- B-side face label for 1971 single

Single by George Harrison
- A-side: "Bangla Desh"
- Released: 28 July 1971
- Recorded: 4–5 July 1971
- Studio: Record Plant West, Los Angeles
- Genre: Folk-blues
- Length: 3:47
- Label: Apple
- Songwriter: George Harrison
- Producers: George Harrison, Phil Spector

George Harrison singles chronology
| "What Is Life" (1971) | "Bangla Desh" / "Deep Blue" (1971) | "Give Me Love (Give Me Peace on Earth)" (1973) |

= Deep Blue (song) =

1971 single by George Harrison

"Deep Blue" is a song by English rock musician George Harrison that was released as the B-side to his 1971 charity single "Bangla Desh". Harrison wrote the song in 1970, midway through the recording sessions for All Things Must Pass, and recorded it in Los Angeles the following year while organising the Concert for Bangladesh. The composition was inspired by the deteriorating condition of his mother, Louise, before she succumbed to cancer in July 1970, and by Harrison's feelings of helplessness as he visited her in hospital in the north of England. Given the subject matter, "Deep Blue" also served to convey the suffering endured by the millions of refugees from war-torn Bangladesh in 1971, as sickness and disease became widespread among their makeshift camps in northern India.

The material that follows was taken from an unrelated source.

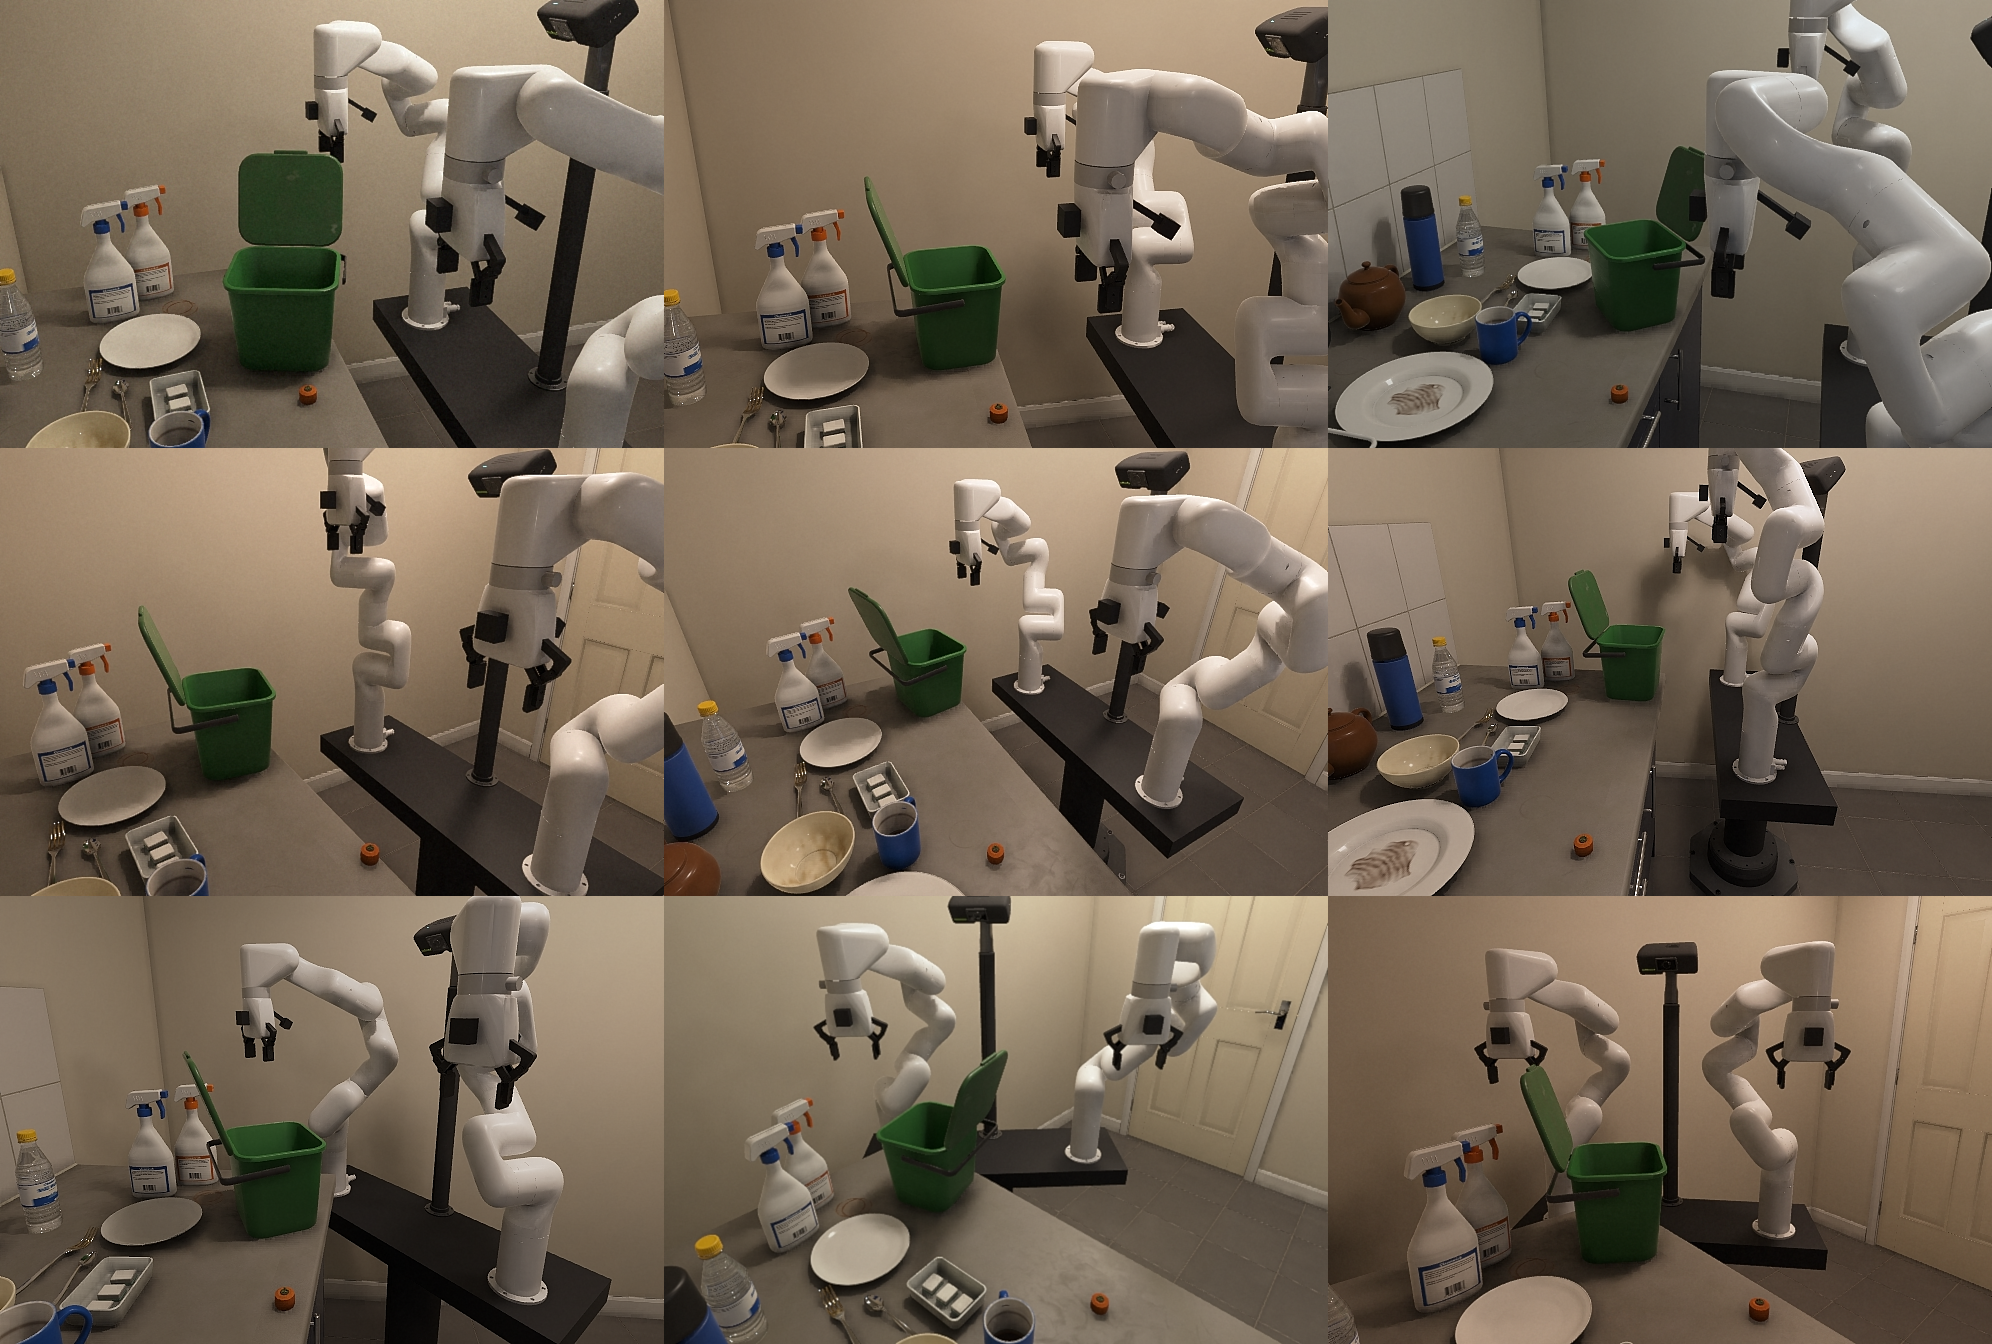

Following Harrison's work with American guitarist David Bromberg, "Deep Blue" features sparse instrumentation in the folk-blues style. It includes one of Harrison's first uses of dobro on a recording. The song proved popular on US radio and was listed with the A-side when "Bangla Desh" peaked at number 23 on the Billboard Hot 100 chart.

Well regarded by music critics and commentators, "Deep Blue" was out of print since the early 1970s and gained a reputation as an overlooked B-side. The re-release came in September 2006, when EMI included the song as a bonus track on the reissue of Harrison's Living in the Material World album.

== Background and inspiration ==
George Harrison's inspiration for writing "Deep Blue" was the fatal illness of his mother, Louise. The youngest of her four children, Harrison often credited his mother with encouraging his music career from a young age, and a sense of individuality generally. Although a practising Catholic, she instilled in all her children the importance of spirituality over religion, a trait that was influential in Harrison's embracing of Hinduism in 1966. Louise was also diligent in replying to her son's fan mail and, in the words of music journalist John Harris, she "stood alone among the Beatle parents as an active champion of their talents".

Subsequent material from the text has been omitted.